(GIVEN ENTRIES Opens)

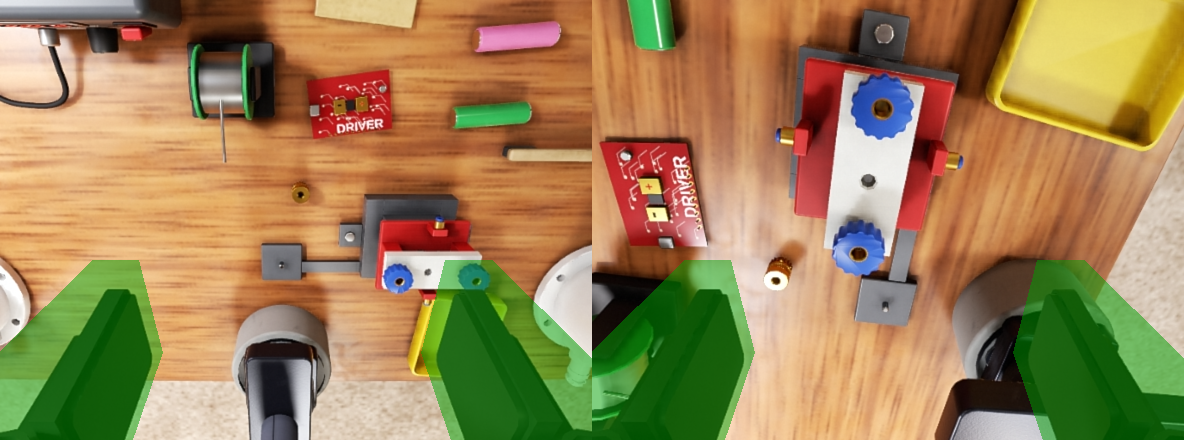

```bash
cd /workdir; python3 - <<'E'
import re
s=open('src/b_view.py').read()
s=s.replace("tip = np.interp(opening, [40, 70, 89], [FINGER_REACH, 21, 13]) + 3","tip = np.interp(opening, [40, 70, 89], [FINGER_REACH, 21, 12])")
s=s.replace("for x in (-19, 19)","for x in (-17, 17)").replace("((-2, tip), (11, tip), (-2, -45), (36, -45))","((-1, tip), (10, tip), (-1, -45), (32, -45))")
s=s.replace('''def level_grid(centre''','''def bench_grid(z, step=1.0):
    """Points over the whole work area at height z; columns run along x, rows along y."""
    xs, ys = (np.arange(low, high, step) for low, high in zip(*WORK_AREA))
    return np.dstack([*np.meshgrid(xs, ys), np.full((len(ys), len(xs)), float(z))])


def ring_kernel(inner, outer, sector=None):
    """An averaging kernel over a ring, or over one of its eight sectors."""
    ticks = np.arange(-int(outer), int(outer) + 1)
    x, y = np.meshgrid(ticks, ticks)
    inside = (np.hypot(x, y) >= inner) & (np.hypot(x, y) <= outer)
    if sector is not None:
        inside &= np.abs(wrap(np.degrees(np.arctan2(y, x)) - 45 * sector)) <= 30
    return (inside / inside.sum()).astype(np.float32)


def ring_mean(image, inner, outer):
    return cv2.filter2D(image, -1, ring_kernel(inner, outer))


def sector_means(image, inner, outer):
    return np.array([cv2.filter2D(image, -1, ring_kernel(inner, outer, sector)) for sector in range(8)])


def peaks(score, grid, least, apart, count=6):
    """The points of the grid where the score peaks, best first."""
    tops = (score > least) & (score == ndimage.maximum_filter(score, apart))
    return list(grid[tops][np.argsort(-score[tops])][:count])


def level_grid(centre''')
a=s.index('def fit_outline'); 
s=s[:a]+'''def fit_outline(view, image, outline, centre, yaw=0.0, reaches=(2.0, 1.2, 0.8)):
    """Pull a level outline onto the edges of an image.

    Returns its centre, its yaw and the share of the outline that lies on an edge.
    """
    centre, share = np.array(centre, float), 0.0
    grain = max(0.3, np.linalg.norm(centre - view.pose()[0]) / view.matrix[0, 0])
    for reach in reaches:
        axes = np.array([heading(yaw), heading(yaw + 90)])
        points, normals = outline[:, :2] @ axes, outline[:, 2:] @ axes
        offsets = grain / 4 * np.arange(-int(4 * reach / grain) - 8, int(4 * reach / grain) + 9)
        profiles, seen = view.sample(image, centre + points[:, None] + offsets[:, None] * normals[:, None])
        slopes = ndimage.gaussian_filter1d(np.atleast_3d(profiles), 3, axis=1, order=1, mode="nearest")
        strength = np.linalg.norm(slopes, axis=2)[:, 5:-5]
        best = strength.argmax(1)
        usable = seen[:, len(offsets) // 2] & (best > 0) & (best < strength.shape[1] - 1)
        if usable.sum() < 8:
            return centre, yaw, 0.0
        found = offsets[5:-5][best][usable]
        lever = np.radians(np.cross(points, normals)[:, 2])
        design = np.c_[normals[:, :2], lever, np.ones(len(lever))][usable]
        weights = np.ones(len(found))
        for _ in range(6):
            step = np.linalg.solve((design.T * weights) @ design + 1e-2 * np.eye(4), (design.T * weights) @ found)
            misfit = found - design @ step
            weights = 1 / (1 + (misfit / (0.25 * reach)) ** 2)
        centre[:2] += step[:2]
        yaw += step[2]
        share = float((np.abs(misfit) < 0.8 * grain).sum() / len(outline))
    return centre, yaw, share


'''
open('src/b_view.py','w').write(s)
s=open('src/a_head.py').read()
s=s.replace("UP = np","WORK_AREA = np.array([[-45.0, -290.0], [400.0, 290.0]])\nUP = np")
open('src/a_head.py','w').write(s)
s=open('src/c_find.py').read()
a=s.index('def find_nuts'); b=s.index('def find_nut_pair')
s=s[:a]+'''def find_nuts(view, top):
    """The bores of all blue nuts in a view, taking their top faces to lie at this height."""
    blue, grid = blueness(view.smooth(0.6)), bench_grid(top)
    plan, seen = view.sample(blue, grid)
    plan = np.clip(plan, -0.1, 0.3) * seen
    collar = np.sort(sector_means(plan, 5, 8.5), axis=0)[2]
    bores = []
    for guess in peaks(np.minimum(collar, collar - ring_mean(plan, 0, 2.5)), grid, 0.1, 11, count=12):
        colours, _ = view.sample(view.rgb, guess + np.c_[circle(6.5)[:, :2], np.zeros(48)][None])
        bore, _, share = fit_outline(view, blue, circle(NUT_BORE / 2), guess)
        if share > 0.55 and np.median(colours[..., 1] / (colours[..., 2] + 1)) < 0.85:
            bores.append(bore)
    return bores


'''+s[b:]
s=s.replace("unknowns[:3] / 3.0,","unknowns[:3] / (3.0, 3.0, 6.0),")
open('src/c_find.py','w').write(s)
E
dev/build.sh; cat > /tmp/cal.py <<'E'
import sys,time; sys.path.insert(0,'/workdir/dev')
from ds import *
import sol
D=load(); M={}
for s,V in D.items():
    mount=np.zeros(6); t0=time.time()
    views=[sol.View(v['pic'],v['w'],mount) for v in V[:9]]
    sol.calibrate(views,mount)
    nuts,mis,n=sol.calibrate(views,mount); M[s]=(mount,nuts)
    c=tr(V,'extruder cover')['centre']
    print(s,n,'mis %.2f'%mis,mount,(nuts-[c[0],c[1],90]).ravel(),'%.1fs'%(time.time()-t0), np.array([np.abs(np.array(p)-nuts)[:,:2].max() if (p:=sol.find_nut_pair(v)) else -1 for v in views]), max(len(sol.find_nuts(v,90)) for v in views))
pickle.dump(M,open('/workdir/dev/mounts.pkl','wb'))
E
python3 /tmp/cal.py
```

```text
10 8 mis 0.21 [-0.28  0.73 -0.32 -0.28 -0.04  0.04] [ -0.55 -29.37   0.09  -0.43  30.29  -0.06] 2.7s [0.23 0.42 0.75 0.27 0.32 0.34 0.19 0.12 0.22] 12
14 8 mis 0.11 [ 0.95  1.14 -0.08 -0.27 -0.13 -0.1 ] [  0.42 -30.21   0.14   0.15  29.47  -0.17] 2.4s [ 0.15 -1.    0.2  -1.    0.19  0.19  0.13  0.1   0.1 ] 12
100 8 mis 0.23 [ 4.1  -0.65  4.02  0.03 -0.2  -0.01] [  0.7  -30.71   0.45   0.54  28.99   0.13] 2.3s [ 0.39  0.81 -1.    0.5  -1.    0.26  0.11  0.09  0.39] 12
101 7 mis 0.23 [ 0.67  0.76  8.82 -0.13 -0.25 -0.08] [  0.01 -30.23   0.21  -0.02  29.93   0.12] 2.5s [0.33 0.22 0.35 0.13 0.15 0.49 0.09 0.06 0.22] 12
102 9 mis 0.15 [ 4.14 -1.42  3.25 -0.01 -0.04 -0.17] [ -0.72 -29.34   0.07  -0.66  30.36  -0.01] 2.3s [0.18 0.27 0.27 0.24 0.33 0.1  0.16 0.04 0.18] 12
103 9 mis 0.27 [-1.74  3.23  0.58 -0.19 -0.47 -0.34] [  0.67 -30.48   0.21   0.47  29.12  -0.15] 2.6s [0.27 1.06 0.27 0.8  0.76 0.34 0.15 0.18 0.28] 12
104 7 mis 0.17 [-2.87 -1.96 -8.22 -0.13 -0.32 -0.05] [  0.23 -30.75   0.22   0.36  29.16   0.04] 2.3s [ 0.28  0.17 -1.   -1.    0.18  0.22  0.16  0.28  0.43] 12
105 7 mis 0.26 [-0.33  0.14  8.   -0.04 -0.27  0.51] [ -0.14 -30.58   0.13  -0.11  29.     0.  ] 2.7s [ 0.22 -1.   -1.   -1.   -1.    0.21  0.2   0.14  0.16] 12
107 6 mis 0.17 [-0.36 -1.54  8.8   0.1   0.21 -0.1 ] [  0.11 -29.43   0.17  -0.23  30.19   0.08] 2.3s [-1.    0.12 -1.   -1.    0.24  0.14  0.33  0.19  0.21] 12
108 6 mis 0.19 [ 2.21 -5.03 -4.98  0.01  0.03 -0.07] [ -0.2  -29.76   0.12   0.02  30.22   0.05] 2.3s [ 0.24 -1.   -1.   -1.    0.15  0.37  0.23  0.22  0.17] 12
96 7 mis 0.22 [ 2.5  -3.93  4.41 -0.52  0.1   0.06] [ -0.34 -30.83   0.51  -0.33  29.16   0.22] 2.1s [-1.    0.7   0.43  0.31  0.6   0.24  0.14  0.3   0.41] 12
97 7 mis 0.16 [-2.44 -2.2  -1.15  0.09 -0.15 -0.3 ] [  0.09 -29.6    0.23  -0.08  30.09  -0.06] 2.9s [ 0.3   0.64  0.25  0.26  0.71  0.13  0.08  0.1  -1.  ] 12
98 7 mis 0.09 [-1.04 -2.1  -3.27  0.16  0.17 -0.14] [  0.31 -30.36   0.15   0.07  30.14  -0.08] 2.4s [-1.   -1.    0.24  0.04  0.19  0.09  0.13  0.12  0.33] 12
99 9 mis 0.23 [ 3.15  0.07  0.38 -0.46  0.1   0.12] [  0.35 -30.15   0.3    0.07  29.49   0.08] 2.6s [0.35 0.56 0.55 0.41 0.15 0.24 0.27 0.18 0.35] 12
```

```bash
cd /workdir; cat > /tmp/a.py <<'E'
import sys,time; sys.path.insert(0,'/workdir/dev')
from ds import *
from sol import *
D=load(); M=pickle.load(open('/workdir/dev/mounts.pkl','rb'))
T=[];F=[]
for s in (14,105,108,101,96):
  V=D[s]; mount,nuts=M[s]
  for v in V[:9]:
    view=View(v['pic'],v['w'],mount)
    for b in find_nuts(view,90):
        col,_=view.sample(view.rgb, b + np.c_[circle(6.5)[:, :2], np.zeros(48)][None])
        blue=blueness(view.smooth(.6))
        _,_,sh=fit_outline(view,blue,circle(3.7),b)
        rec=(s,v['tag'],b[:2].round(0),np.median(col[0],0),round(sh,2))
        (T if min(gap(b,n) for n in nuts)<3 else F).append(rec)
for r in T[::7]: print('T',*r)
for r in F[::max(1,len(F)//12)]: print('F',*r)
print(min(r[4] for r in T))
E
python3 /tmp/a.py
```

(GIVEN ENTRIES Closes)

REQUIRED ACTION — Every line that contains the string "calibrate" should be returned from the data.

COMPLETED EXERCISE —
    sol.calibrate(views,mount)
    nuts,mis,n=sol.calibrate(views,mount); M[s]=(mount,nuts)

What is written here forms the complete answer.